Von dort stiegen die 20 Mannen weiter zu Fuß auf. Eine vorausgehende Einsatzgruppe erreichte die Frau gegen 22 Uhr. Sofort kümmerten sie sich um den Wärme-Erhalt. Aufgrund des kritischen Zustands wurde ein Notarzt der Marktschellenberger Bergwacht alarmiert. 20 Minuten später trafen weitere Rettungskräfte mit zusätzlicher Ausrüstung ein.

Vorsichtig und im liegen transportieren die Bergretter die Frau den Berg hinunter.

Die Bergwacht baute ein Wärmezelt auf. Dort musste die nasse Kleidung der Frau komplett entfernt werden. Die Retter versorgten sie mit Wechselwäsche, heißem Tee und einer Wärmepackung, um sie über eine Stunde lang langsam wieder aufzuwärmen. Somit konnte die 52-Jährige ohne größeres Risiko liegend abtransportiert werden.

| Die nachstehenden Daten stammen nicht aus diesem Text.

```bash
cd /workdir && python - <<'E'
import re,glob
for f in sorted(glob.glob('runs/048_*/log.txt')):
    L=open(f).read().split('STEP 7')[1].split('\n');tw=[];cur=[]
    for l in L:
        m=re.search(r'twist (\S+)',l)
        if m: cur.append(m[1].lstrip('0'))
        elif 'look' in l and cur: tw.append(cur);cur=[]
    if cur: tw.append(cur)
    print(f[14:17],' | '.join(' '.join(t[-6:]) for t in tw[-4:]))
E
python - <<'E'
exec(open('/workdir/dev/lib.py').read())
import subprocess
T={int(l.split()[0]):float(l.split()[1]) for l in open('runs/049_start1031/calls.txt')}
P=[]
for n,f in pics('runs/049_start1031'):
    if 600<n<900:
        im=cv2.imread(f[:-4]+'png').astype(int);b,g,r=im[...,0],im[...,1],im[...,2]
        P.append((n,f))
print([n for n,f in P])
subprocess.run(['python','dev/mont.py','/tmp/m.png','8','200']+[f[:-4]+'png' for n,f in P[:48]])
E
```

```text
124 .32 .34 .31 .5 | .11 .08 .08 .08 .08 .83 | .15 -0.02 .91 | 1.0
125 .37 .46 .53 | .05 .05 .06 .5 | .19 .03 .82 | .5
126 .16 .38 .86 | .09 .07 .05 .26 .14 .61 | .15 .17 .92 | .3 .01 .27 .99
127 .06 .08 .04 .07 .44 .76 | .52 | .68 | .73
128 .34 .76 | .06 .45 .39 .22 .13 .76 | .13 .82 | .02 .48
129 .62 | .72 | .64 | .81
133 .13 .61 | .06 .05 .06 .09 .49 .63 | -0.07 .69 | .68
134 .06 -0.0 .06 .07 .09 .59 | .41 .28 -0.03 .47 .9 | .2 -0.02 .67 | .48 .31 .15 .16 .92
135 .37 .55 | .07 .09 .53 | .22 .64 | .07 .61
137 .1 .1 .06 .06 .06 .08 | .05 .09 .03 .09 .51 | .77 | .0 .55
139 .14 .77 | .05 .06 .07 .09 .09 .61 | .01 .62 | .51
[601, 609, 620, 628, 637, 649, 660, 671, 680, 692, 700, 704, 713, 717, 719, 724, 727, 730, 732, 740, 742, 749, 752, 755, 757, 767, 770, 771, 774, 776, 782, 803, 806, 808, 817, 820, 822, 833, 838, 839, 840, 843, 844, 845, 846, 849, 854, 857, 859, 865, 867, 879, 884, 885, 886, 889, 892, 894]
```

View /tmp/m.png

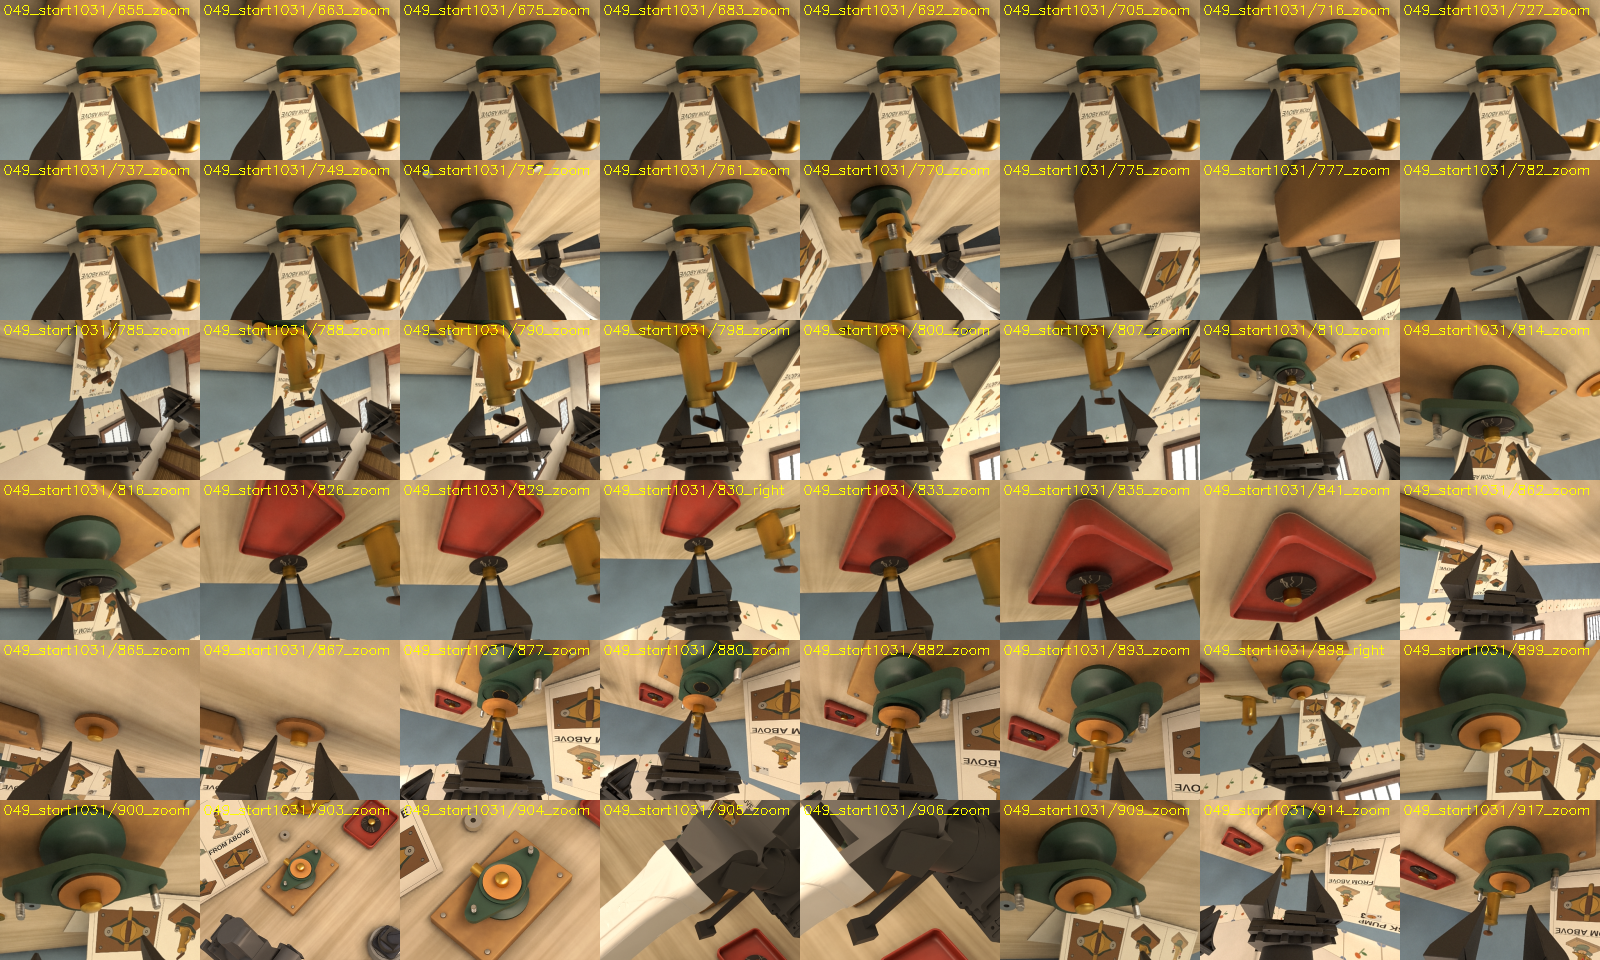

Der Schellenberger Bergwacht-Notarzt kam dem Tragetrupp von der Priesbergalm aus entgegen. Während des Abtransports kümmerte er sich um die Frau. Kurz nach 1 Uhr am Freitagmorgen konnte die verirrte Wanderin dann in Hinterbrand (Gemeinde Schönau am Königssee) an die Sanitäter des BRK mit Rettungswagen übergeben werden. Sie lieferten die Frau in die Kreisklinik Berchtesgaden ein.

Nach rund sieben Stunden konnten die 20 Bergretter der Bergwachten Berchtesgaden und Ramsau um 2 Uhr morgens ihren Einsatz beenden.